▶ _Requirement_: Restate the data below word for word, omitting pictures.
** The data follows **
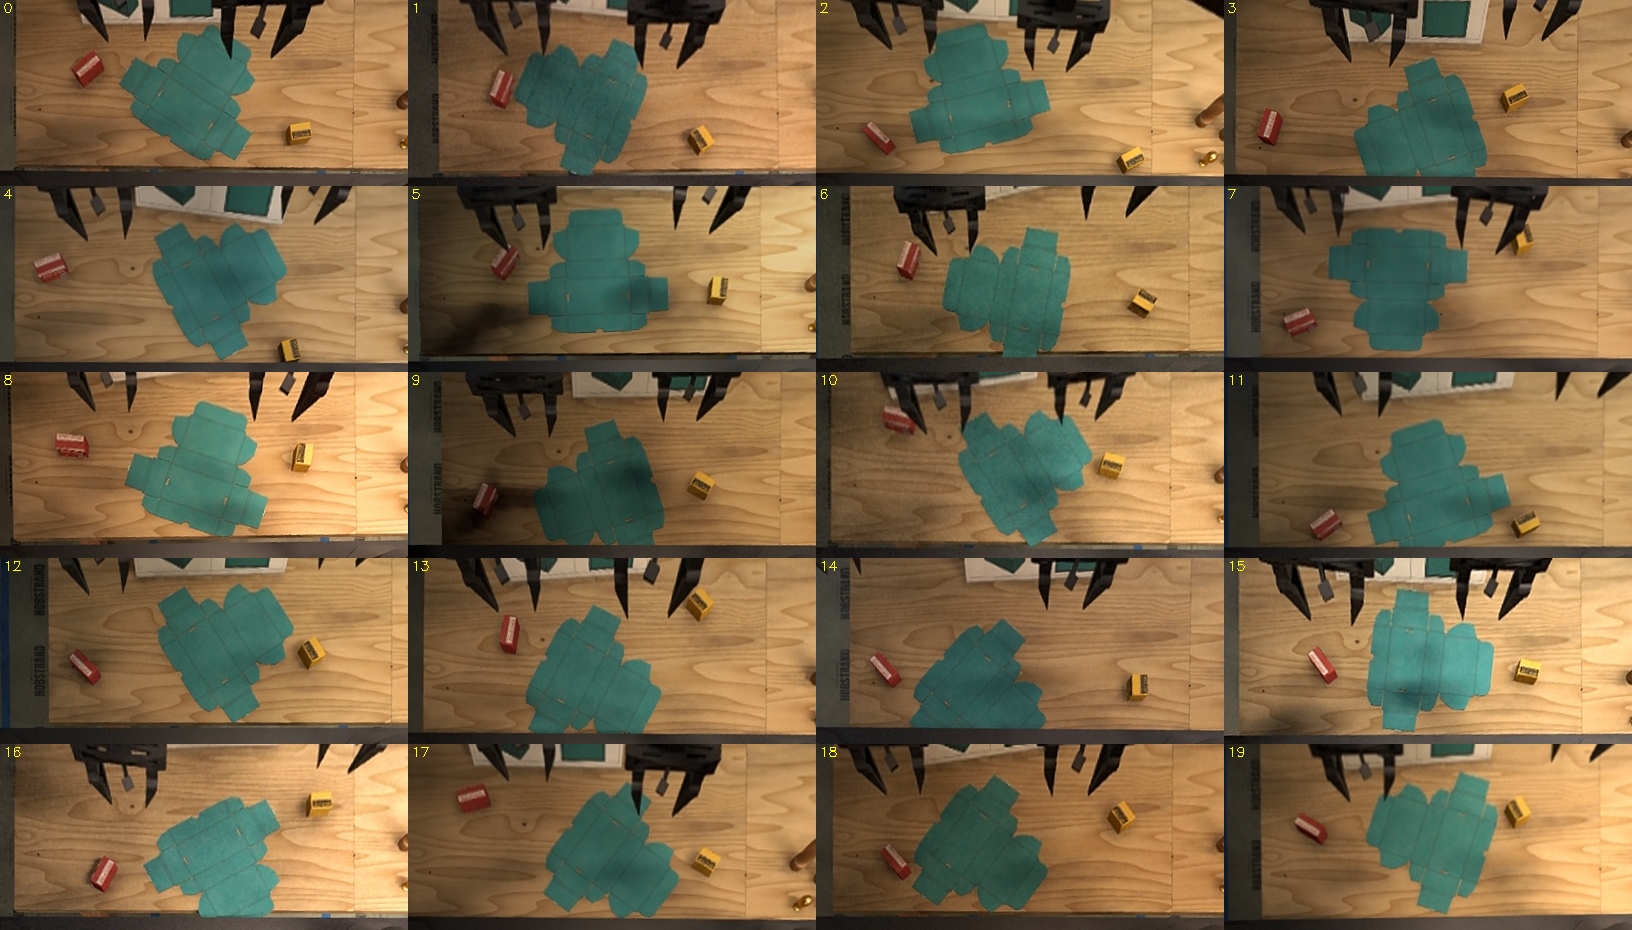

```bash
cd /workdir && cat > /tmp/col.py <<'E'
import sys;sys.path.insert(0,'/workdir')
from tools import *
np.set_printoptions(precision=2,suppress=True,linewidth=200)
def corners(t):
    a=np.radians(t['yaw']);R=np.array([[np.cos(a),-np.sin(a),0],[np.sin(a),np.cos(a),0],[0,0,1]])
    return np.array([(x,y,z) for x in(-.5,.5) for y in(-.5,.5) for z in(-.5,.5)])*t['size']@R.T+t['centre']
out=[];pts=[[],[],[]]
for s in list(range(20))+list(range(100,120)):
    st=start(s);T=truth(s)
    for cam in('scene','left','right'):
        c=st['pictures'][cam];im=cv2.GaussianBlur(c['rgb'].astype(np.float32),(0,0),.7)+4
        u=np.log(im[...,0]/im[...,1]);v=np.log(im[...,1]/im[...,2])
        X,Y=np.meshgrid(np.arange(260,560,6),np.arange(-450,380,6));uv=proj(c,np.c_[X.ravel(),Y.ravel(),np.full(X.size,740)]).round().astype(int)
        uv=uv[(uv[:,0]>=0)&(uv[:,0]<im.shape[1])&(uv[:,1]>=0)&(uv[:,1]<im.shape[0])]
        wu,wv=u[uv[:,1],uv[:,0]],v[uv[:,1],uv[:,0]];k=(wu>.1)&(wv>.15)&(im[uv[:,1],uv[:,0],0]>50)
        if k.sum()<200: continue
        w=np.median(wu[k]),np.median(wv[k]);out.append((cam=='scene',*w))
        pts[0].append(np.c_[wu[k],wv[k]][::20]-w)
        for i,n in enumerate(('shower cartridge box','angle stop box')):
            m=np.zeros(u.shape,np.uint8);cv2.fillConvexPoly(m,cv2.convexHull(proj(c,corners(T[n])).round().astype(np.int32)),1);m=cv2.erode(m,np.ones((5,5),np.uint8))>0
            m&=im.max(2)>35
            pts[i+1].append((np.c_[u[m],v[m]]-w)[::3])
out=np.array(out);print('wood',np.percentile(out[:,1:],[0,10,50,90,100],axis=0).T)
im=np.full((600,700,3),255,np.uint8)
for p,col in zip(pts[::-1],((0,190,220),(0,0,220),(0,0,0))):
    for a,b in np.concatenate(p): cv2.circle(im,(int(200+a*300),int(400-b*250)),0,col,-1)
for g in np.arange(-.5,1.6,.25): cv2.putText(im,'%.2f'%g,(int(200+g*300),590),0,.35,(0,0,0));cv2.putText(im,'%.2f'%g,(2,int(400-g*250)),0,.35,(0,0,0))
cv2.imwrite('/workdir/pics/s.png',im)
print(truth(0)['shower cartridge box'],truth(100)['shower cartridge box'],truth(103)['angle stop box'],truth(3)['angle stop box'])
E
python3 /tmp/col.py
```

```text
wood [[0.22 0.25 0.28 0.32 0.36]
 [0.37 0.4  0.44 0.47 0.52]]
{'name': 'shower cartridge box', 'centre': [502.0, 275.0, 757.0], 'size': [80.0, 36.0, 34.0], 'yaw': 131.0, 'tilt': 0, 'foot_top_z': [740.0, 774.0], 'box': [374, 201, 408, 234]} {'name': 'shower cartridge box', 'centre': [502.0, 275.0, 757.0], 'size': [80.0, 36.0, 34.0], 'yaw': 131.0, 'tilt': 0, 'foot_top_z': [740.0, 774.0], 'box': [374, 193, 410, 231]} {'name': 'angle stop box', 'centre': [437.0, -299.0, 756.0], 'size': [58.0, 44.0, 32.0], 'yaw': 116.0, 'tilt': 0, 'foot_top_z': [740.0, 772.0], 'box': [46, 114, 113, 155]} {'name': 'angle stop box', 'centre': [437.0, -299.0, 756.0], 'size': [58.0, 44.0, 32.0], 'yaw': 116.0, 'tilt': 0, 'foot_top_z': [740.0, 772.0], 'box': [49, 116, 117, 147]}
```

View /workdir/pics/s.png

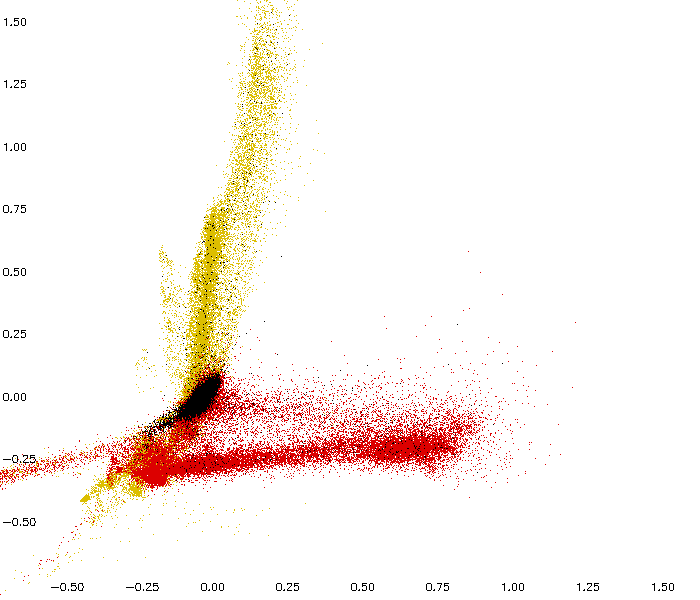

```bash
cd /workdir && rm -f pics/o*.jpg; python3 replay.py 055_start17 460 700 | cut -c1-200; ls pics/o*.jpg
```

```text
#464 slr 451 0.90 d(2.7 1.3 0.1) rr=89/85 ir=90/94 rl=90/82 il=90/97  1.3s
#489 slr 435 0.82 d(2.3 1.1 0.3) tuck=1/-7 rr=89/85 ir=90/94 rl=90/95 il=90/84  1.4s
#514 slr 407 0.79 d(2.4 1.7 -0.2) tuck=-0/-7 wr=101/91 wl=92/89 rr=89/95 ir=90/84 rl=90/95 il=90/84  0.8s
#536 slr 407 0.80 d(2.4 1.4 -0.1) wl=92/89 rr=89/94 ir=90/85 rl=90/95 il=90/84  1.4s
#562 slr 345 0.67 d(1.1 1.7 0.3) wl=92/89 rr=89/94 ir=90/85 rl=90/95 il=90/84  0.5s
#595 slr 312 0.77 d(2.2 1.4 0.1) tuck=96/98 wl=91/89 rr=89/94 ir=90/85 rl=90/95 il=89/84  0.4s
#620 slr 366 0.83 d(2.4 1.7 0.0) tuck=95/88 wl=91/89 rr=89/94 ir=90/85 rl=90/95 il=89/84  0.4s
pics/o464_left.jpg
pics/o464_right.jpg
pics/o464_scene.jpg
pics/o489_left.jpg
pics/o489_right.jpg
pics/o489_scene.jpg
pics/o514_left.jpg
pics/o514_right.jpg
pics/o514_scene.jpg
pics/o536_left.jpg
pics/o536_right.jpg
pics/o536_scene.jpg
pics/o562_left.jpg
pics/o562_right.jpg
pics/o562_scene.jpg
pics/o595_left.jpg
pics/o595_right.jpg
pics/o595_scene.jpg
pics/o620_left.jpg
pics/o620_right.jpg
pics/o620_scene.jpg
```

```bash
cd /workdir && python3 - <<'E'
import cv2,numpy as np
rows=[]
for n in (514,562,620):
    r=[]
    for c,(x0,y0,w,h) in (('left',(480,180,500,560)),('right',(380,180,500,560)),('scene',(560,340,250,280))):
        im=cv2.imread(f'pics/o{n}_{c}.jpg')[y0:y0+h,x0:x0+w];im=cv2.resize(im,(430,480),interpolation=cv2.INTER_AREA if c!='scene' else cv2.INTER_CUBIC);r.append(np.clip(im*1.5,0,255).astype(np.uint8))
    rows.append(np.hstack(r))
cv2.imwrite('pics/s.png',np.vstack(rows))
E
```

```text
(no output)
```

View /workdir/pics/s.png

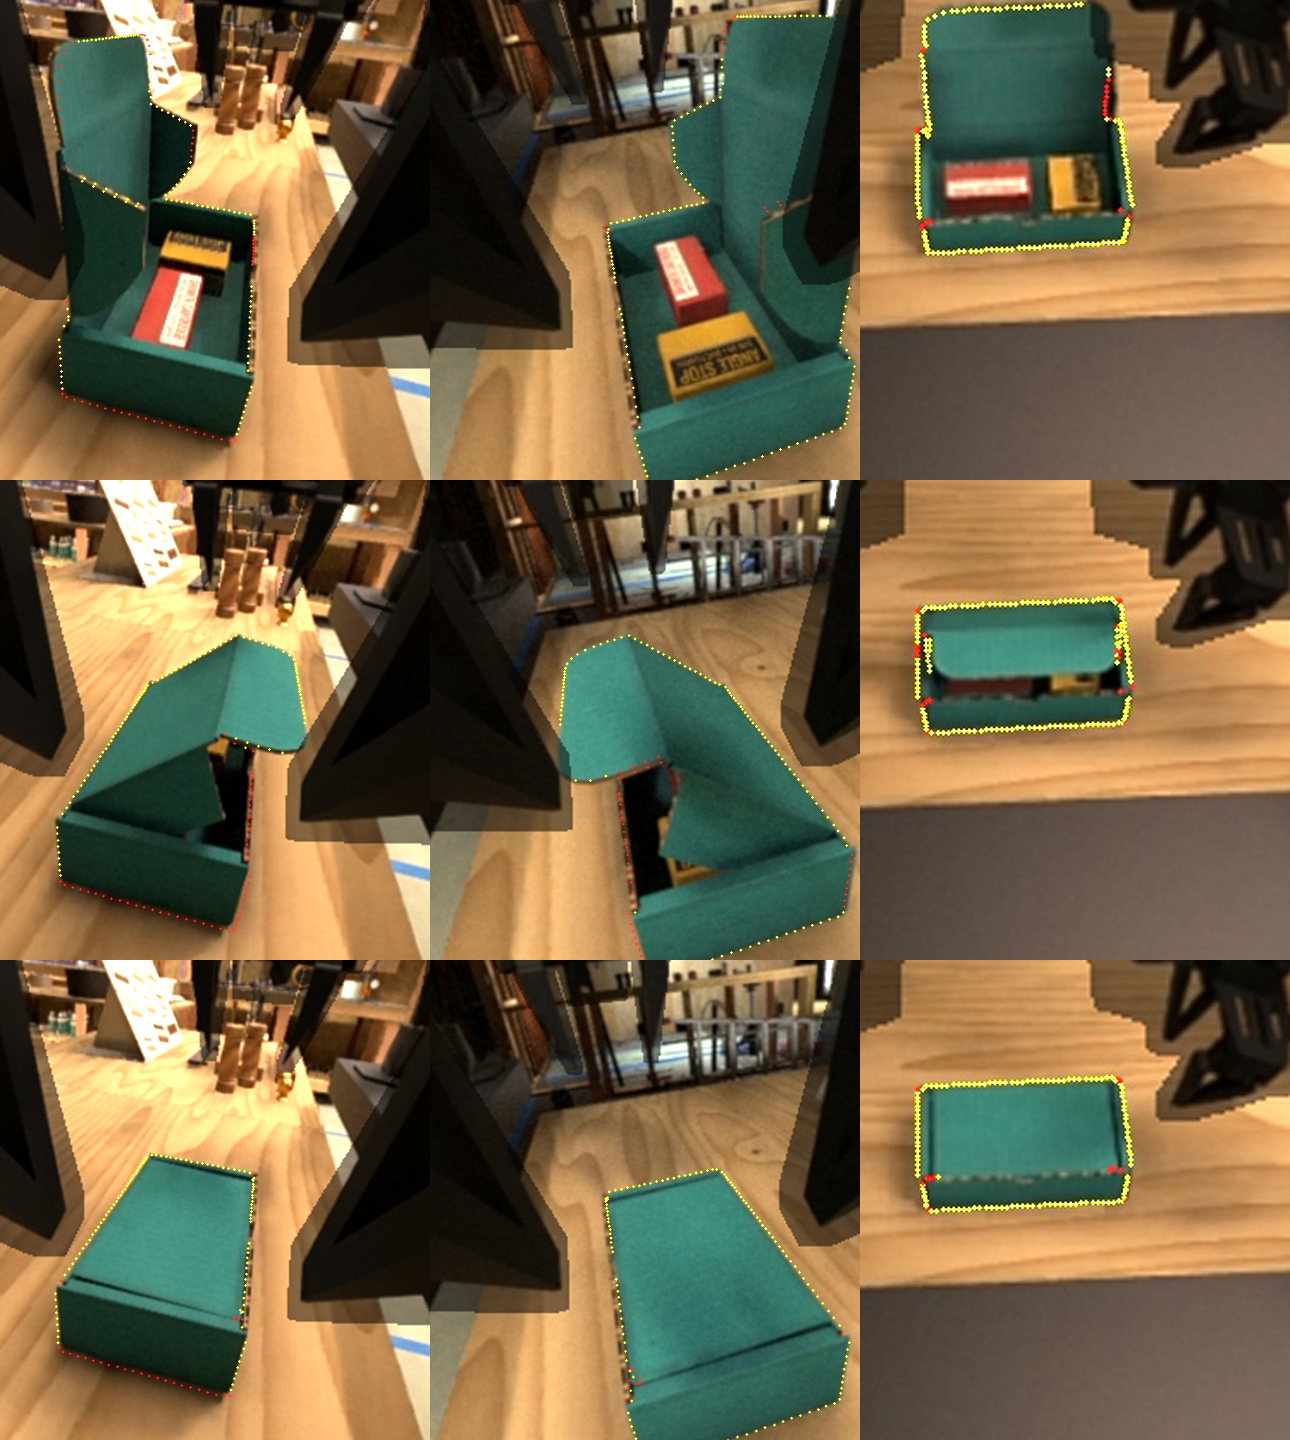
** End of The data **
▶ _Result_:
```bash
cd /workdir && cat > /tmp/col.py <<'E'
import sys;sys.path.insert(0,'/workdir')
from tools import *
np.set_printoptions(precision=2,suppress=True,linewidth=200)
def corners(t):
    a=np.radians(t['yaw']);R=np.array([[np.cos(a),-np.sin(a),0],[np.sin(a),np.cos(a),0],[0,0,1]])
    return np.array([(x,y,z) for x in(-.5,.5) for y in(-.5,.5) for z in(-.5,.5)])*t['size']@R.T+t['centre']
out=[];pts=[[],[],[]]
for s in list(range(20))+list(range(100,120)):
    st=start(s);T=truth(s)
    for cam in('scene','left','right'):
        c=st['pictures'][cam];im=cv2.GaussianBlur(c['rgb'].astype(np.float32),(0,0),.7)+4
        u=np.log(im[...,0]/im[...,1]);v=np.log(im[...,1]/im[...,2])
        X,Y=np.meshgrid(np.arange(260,560,6),np.arange(-450,380,6));uv=proj(c,np.c_[X.ravel(),Y.ravel(),np.full(X.size,740)]).round().astype(int)
        uv=uv[(uv[:,0]>=0)&(uv[:,0]<im.shape[1])&(uv[:,1]>=0)&(uv[:,1]<im.shape[0])]
        wu,wv=u[uv[:,1],uv[:,0]],v[uv[:,1],uv[:,0]];k=(wu>.1)&(wv>.15)&(im[uv[:,1],uv[:,0],0]>50)
        if k.sum()<200: continue
        w=np.median(wu[k]),np.median(wv[k]);out.append((cam=='scene',*w))
        pts[0].append(np.c_[wu[k],wv[k]][::20]-w)
        for i,n in enumerate(('shower cartridge box','angle stop box')):
            m=np.zeros(u.shape,np.uint8);cv2.fillConvexPoly(m,cv2.convexHull(proj(c,corners(T[n])).round().astype(np.int32)),1);m=cv2.erode(m,np.ones((5,5),np.uint8))>0
            m&=im.max(2)>35
            pts[i+1].append((np.c_[u[m],v[m]]-w)[::3])
out=np.array(out);print('wood',np.percentile(out[:,1:],[0,10,50,90,100],axis=0).T)
im=np.full((600,700,3),255,np.uint8)
for p,col in zip(pts[::-1],((0,190,220),(0,0,220),(0,0,0))):
    for a,b in np.concatenate(p): cv2.circle(im,(int(200+a*300),int(400-b*250)),0,col,-1)
for g in np.arange(-.5,1.6,.25): cv2.putText(im,'%.2f'%g,(int(200+g*300),590),0,.35,(0,0,0));cv2.putText(im,'%.2f'%g,(2,int(400-g*250)),0,.35,(0,0,0))
cv2.imwrite('/workdir/pics/s.png',im)
print(truth(0)['shower cartridge box'],truth(100)['shower cartridge box'],truth(103)['angle stop box'],truth(3)['angle stop box'])
E
python3 /tmp/col.py
```

```text
wood [[0.22 0.25 0.28 0.32 0.36]
 [0.37 0.4  0.44 0.47 0.52]]
{'name': 'shower cartridge box', 'centre': [502.0, 275.0, 757.0], 'size': [80.0, 36.0, 34.0], 'yaw': 131.0, 'tilt': 0, 'foot_top_z': [740.0, 774.0], 'box': [374, 201, 408, 234]} {'name': 'shower cartridge box', 'centre': [502.0, 275.0, 757.0], 'size': [80.0, 36.0, 34.0], 'yaw': 131.0, 'tilt': 0, 'foot_top_z': [740.0, 774.0], 'box': [374, 193, 410, 231]} {'name': 'angle stop box', 'centre': [437.0, -299.0, 756.0], 'size': [58.0, 44.0, 32.0], 'yaw': 116.0, 'tilt': 0, 'foot_top_z': [740.0, 772.0], 'box': [46, 114, 113, 155]} {'name': 'angle stop box', 'centre': [437.0, -299.0, 756.0], 'size': [58.0, 44.0, 32.0], 'yaw': 116.0, 'tilt': 0, 'foot_top_z': [740.0, 772.0], 'box': [49, 116, 117, 147]}
```

View /workdir/pics/s.png


```bash
cd /workdir && rm -f pics/o*.jpg; python3 replay.py 055_start17 460 700 | cut -c1-200; ls pics/o*.jpg
```

```text
#464 slr 451 0.90 d(2.7 1.3 0.1) rr=89/85 ir=90/94 rl=90/82 il=90/97  1.3s
#489 slr 435 0.82 d(2.3 1.1 0.3) tuck=1/-7 rr=89/85 ir=90/94 rl=90/95 il=90/84  1.4s
#514 slr 407 0.79 d(2.4 1.7 -0.2) tuck=-0/-7 wr=101/91 wl=92/89 rr=89/95 ir=90/84 rl=90/95 il=90/84  0.8s
#536 slr 407 0.80 d(2.4 1.4 -0.1) wl=92/89 rr=89/94 ir=90/85 rl=90/95 il=90/84  1.4s
#562 slr 345 0.67 d(1.1 1.7 0.3) wl=92/89 rr=89/94 ir=90/85 rl=90/95 il=90/84  0.5s
#595 slr 312 0.77 d(2.2 1.4 0.1) tuck=96/98 wl=91/89 rr=89/94 ir=90/85 rl=90/95 il=89/84  0.4s
#620 slr 366 0.83 d(2.4 1.7 0.0) tuck=95/88 wl=91/89 rr=89/94 ir=90/85 rl=90/95 il=89/84  0.4s
pics/o464_left.jpg
pics/o464_right.jpg
pics/o464_scene.jpg
pics/o489_left.jpg
pics/o489_right.jpg
pics/o489_scene.jpg
pics/o514_left.jpg
pics/o514_right.jpg
pics/o514_scene.jpg
pics/o536_left.jpg
pics/o536_right.jpg
pics/o536_scene.jpg
pics/o562_left.jpg
pics/o562_right.jpg
pics/o562_scene.jpg
pics/o595_left.jpg
pics/o595_right.jpg
pics/o595_scene.jpg
pics/o620_left.jpg
pics/o620_right.jpg
pics/o620_scene.jpg
```

```bash
cd /workdir && python3 - <<'E'
import cv2,numpy as np
rows=[]
for n in (514,562,620):
    r=[]
    for c,(x0,y0,w,h) in (('left',(480,180,500,560)),('right',(380,180,500,560)),('scene',(560,340,250,280))):
        im=cv2.imread(f'pics/o{n}_{c}.jpg')[y0:y0+h,x0:x0+w];im=cv2.resize(im,(430,480),interpolation=cv2.INTER_AREA if c!='scene' else cv2.INTER_CUBIC);r.append(np.clip(im*1.5,0,255).astype(np.uint8))
    rows.append(np.hstack(r))
cv2.imwrite('pics/s.png',np.vstack(rows))
E
```

```text
(no output)
```

View /workdir/pics/s.png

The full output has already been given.